NXP ISP1760/1761/1763 embedded USB 2.0 controllers
A family of standalone USB 2.0 host, peripheral, and OTG controller chips originally designed by Philips and later sold by NXP, dating from the mid-2000s. They were typically soldered onto embedded and industrial boards that needed USB connectivity without a built-in SoC USB controller, and they connect over a simple parallel bus rather than PCI.
recommendation
Worth keeping but documenting as niche: the silicon is old and not used in mainstream 2025 hardware, but the code is still actively maintained, with a fix landing on the linux-usb list as recently as April 2025. Real-world users are likely limited to long-lived embedded and industrial boards, so the driver should stay while its legacy status is made explicit.
repository signals
sources
- lore.kernel.org
Upstream still sees driver-specific fixes in 2025, indicating active maintenance rather than abandonment.
- alldatasheet.com
ISP1761 is an old Philips/NXP USB OTG controller product, with publicly mirrored datasheet revisions dating back to the mid-2000s.
- alldatasheet.com
A later public datasheet mirror still describes the same legacy ISP1761 part rather than a current-generation replacement family.

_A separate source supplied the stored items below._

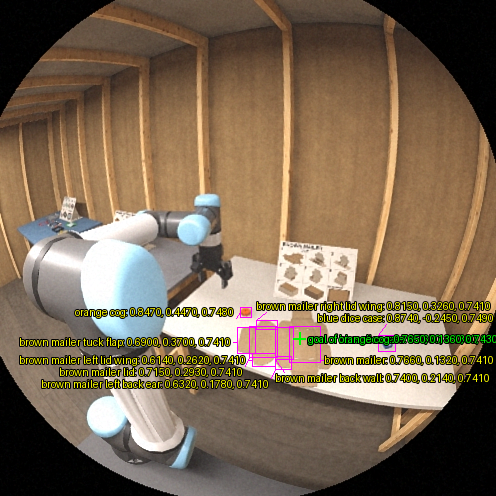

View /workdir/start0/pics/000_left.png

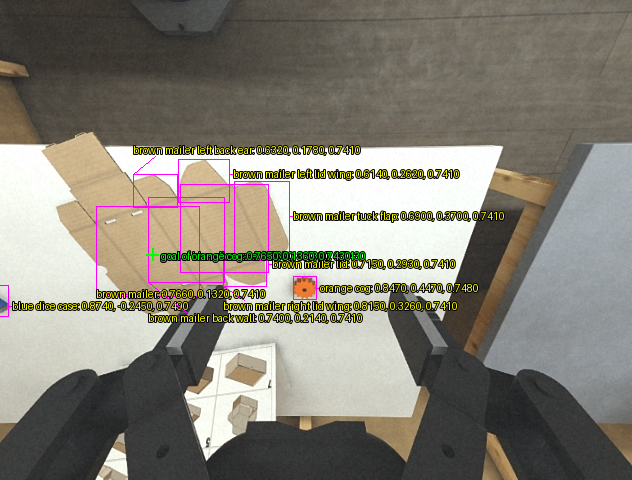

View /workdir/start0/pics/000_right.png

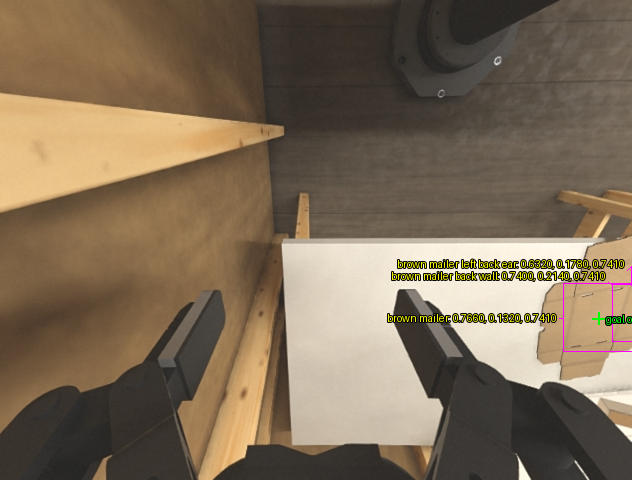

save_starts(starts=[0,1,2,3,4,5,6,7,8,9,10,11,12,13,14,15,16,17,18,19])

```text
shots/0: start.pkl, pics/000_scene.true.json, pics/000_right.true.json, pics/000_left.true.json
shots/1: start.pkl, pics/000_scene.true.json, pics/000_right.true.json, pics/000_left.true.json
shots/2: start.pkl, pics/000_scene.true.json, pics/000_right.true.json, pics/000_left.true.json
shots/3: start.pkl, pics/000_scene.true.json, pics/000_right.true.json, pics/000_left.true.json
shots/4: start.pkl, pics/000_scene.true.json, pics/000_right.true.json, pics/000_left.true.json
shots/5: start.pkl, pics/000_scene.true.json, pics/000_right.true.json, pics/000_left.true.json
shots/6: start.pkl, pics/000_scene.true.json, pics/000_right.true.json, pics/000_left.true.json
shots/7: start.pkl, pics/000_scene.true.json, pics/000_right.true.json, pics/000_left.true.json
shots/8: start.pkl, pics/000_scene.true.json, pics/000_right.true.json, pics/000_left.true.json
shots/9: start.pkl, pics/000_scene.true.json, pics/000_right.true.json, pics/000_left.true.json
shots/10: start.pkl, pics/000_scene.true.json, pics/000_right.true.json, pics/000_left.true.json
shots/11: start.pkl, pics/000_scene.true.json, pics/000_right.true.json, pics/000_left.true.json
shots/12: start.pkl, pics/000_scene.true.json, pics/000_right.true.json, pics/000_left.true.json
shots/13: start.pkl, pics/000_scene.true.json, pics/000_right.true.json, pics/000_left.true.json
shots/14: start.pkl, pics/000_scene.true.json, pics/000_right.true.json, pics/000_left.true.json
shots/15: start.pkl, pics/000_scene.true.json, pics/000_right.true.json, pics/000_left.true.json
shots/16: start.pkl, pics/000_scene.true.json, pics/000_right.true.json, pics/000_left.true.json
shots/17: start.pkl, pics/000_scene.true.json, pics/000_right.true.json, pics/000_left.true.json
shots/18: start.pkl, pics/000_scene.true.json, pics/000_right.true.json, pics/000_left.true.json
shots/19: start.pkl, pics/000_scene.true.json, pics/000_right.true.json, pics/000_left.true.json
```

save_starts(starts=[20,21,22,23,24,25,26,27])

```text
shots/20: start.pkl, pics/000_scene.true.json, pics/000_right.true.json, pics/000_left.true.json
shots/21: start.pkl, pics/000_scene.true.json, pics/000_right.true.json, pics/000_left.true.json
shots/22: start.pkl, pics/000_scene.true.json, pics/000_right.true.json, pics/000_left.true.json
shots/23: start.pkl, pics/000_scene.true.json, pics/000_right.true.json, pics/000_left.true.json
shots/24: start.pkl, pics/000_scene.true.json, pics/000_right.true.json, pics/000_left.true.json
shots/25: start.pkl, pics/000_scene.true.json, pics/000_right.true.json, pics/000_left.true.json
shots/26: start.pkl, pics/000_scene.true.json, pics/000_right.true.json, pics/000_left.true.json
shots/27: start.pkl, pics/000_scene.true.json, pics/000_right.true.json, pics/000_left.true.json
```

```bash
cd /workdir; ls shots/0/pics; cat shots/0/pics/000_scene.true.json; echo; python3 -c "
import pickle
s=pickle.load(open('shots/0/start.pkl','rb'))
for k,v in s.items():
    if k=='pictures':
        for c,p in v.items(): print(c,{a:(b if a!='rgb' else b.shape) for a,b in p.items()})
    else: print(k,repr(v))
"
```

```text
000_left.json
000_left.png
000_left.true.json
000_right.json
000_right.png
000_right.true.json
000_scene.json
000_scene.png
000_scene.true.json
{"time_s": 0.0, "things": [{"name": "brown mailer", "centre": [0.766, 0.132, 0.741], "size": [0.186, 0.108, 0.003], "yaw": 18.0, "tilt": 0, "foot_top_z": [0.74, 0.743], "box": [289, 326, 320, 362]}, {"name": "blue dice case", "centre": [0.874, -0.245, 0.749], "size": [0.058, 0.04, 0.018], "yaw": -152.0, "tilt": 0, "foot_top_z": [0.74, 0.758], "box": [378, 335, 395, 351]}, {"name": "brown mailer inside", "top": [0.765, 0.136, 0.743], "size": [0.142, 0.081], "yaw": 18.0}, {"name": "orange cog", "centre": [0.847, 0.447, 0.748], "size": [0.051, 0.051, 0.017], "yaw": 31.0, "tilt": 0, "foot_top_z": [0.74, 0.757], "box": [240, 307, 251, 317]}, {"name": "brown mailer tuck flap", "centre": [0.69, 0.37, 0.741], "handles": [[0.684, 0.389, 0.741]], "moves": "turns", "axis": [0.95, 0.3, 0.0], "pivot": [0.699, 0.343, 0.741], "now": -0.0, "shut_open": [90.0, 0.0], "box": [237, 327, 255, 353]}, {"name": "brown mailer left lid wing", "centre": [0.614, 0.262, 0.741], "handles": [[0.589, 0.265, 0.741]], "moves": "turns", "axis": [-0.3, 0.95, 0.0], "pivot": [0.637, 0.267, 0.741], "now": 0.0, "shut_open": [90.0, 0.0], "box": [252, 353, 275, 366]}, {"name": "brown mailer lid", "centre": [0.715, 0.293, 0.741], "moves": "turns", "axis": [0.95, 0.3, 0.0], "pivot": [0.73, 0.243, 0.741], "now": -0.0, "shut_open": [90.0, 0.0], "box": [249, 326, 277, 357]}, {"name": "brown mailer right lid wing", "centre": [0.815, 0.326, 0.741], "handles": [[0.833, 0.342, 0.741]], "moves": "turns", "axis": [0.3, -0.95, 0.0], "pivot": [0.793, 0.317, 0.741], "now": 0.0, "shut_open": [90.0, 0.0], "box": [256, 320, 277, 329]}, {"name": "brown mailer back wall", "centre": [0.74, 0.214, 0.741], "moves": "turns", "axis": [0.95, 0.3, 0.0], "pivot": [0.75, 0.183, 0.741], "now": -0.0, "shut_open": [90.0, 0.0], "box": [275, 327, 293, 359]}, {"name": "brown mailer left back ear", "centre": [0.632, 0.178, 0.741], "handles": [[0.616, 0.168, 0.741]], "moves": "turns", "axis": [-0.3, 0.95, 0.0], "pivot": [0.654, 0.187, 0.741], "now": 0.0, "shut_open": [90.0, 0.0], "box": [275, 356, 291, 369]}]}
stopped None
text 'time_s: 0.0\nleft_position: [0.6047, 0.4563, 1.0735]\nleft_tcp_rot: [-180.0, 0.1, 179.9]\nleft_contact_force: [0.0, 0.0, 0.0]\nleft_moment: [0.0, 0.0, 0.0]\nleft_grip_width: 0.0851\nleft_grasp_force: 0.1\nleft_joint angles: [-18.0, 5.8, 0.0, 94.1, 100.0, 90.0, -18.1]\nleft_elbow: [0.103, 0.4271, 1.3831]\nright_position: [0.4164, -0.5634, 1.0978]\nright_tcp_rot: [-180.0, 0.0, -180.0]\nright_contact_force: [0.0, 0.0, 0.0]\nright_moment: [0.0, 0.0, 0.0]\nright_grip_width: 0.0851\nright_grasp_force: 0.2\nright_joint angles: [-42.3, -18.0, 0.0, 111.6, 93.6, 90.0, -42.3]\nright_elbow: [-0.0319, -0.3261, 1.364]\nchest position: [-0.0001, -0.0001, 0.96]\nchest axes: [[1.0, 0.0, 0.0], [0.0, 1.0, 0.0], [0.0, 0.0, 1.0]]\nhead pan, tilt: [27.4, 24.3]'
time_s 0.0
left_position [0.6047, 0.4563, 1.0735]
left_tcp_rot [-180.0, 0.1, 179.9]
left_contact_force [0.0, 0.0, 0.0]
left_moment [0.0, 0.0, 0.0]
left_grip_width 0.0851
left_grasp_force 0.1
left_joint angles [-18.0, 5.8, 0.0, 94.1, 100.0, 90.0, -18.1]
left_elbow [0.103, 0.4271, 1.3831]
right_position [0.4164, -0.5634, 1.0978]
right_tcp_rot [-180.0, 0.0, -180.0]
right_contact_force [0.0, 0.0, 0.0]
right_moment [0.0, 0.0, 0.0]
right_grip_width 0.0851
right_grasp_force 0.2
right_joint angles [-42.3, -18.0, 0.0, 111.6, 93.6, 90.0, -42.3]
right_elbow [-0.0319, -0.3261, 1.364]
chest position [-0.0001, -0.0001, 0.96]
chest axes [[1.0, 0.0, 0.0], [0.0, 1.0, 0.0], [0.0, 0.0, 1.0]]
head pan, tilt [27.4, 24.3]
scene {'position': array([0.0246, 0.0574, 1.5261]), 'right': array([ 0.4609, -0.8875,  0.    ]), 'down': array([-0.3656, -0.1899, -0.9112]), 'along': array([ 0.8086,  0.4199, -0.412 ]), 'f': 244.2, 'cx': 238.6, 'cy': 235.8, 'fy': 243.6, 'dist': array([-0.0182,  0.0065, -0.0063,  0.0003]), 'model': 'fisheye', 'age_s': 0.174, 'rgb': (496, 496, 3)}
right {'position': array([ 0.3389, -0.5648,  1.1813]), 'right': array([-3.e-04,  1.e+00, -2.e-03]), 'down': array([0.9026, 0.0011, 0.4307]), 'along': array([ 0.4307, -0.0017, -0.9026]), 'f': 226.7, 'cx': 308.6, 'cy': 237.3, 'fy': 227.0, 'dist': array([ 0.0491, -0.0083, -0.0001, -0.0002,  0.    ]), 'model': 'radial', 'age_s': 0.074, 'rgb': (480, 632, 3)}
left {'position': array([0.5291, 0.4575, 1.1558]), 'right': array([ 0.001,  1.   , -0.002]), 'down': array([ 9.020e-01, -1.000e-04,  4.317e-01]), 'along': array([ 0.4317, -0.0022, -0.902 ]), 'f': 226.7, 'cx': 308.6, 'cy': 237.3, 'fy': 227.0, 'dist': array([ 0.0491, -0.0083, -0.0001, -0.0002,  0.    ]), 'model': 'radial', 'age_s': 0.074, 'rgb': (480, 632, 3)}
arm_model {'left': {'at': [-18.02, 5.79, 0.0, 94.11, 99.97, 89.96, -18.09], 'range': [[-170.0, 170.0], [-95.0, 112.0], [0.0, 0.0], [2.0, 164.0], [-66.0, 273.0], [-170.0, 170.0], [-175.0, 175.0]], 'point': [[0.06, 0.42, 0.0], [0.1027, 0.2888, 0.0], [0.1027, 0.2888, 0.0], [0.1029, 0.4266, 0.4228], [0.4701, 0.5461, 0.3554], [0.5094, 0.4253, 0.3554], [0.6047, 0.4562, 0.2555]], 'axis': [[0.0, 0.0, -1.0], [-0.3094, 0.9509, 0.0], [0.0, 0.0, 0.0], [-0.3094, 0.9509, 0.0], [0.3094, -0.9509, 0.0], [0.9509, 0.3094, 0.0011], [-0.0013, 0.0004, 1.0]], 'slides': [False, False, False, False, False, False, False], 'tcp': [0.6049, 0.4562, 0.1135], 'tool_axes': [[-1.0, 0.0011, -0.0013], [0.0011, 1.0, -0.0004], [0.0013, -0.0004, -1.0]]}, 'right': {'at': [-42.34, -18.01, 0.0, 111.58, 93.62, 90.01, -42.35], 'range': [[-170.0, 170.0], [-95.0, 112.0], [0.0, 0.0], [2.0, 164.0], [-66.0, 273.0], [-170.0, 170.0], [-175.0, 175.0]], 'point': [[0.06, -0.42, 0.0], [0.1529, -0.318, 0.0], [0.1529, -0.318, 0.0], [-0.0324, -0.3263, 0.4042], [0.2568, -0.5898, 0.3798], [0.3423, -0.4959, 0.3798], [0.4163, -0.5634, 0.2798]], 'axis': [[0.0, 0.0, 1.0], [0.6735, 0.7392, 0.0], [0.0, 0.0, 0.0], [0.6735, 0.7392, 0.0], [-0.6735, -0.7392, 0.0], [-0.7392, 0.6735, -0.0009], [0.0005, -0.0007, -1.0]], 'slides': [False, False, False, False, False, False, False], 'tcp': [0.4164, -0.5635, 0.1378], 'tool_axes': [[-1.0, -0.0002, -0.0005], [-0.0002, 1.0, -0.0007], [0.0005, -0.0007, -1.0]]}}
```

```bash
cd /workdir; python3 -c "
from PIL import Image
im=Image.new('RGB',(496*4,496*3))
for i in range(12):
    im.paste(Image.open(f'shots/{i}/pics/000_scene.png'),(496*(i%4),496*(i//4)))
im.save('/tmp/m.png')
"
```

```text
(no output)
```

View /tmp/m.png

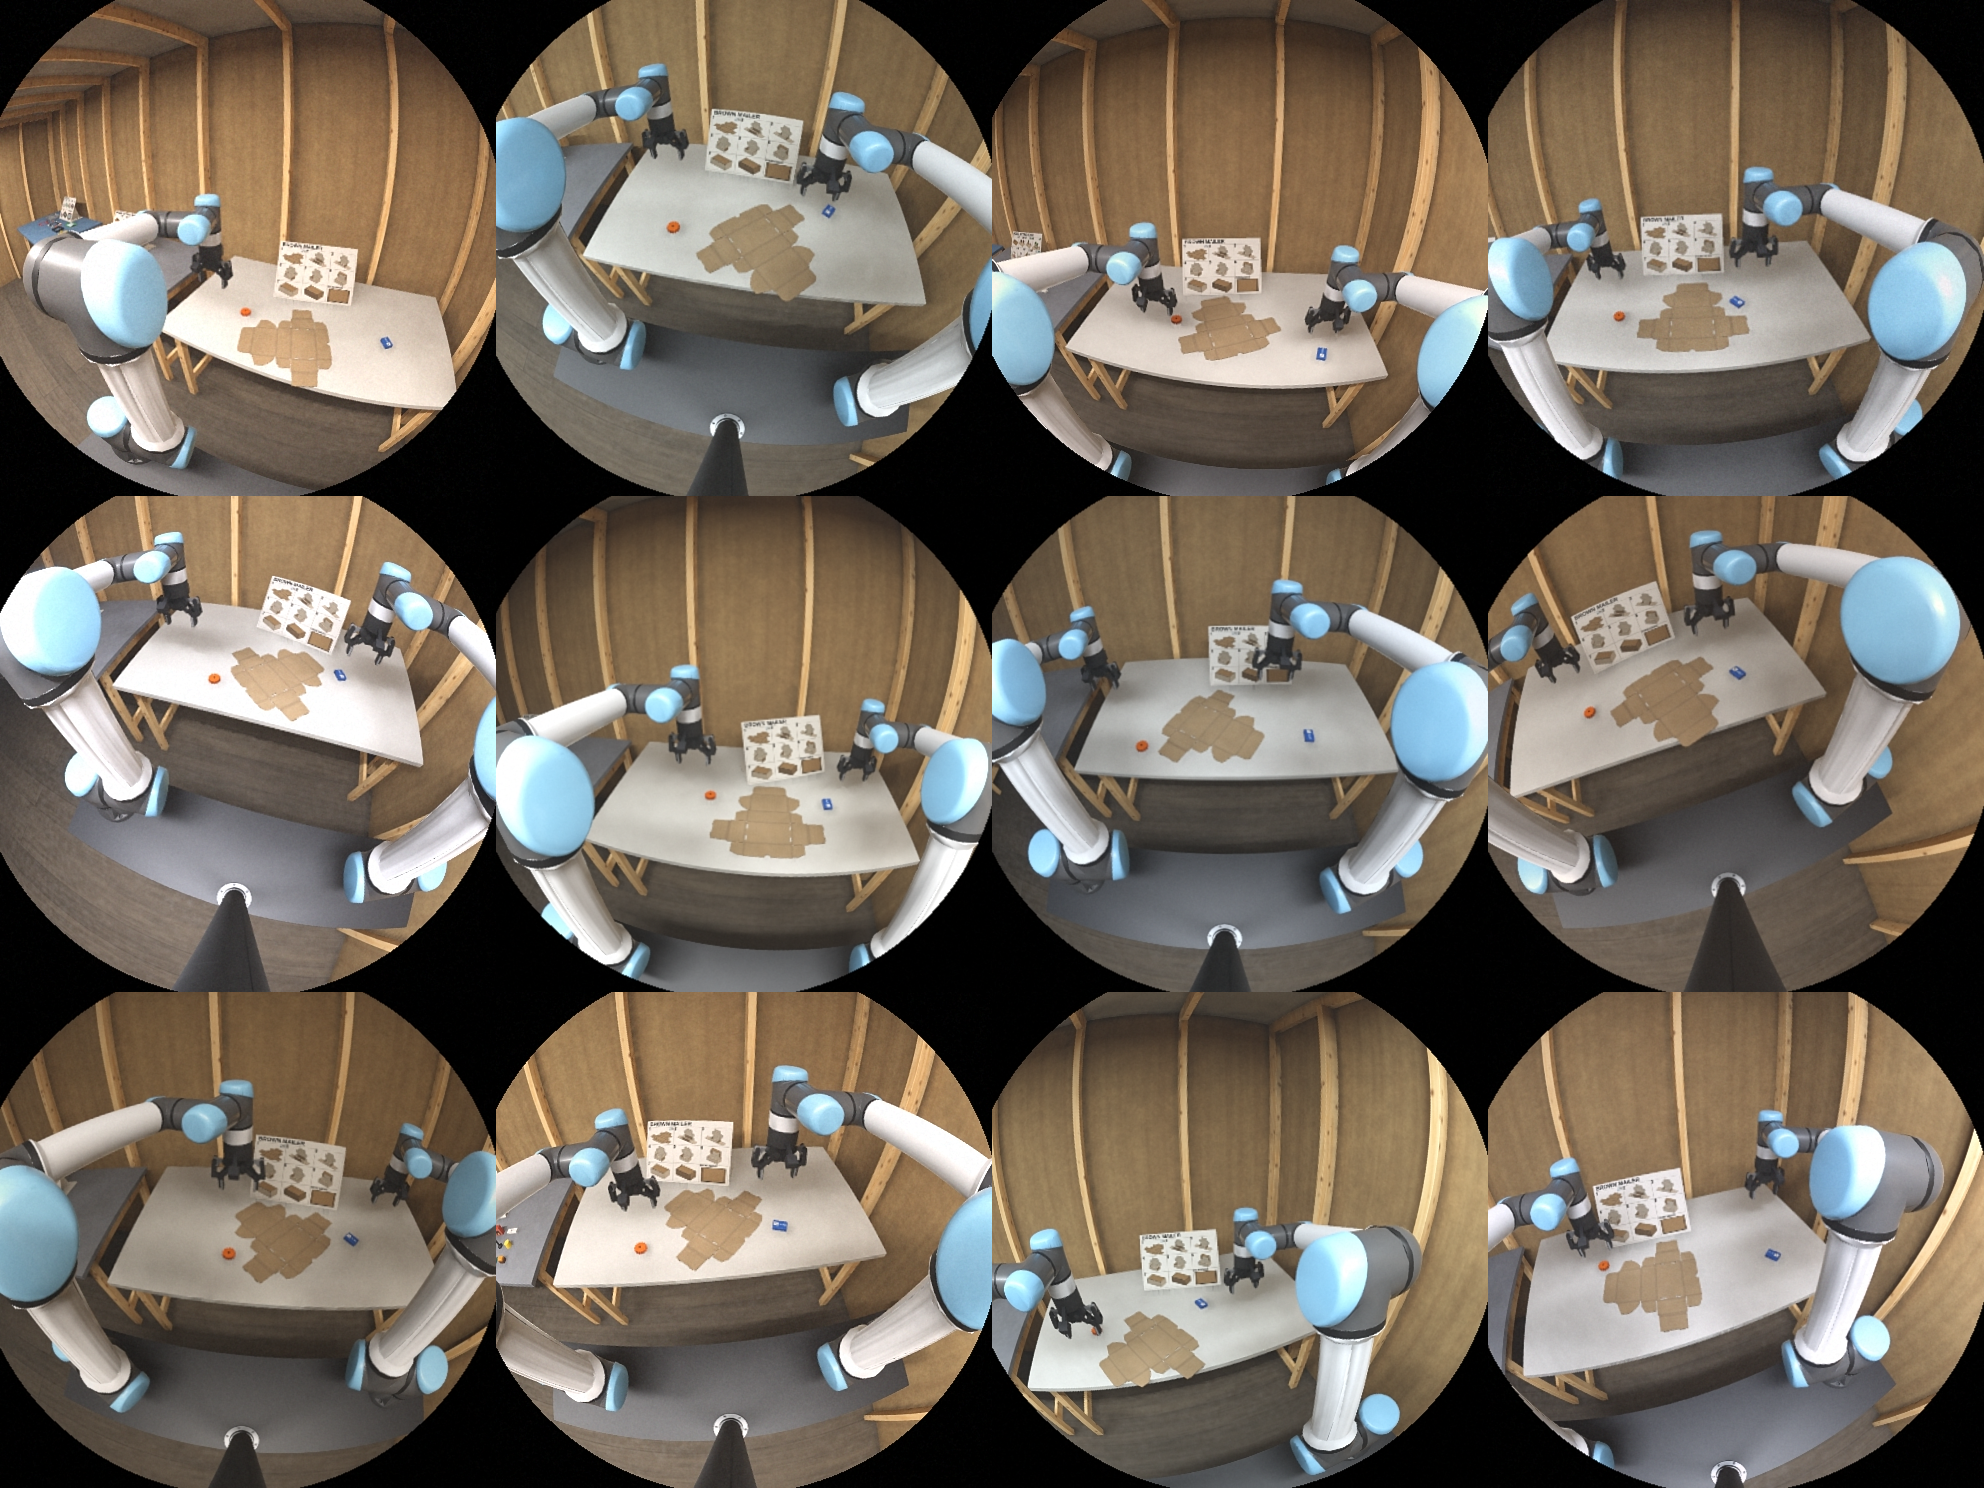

codex reasoning notes (technical)
Real driver directory: Kconfig names module support for NXP ISP 1760/1761/1763, with host, gadget, and dual-role modes. Lore evidence came from `mcp__lore_http__.lore_file_timeline` and `mcp__lore_http__.lore_activity` on `drivers/usb/isp1760/isp1760-core.c`; newest touch is a 2025-04-24 linux-usb fix patch, so removal/deprecation is not supported by current upstream activity. An attempted lore removal-subject scan timed out, and a `lei` fallback was blocked by the sandbox, so absence of removal discussion is inferred only from the successful lore activity results. Deployment looks niche: these are older external embedded USB controller chips used on non-DMA-master style buses and eval/industrial designs, not mainstream 2025 platforms. Datasheet URLs were obtained via `web.search_query`; they support that the silicon family is old, but they do not prove formal EOL, so `last_widely_available_year` is left null. Recommendation is `keep-annotate`: active maintenance exists, but current use is likely limited to legacy/industrial embedded boards with low new deployment volume.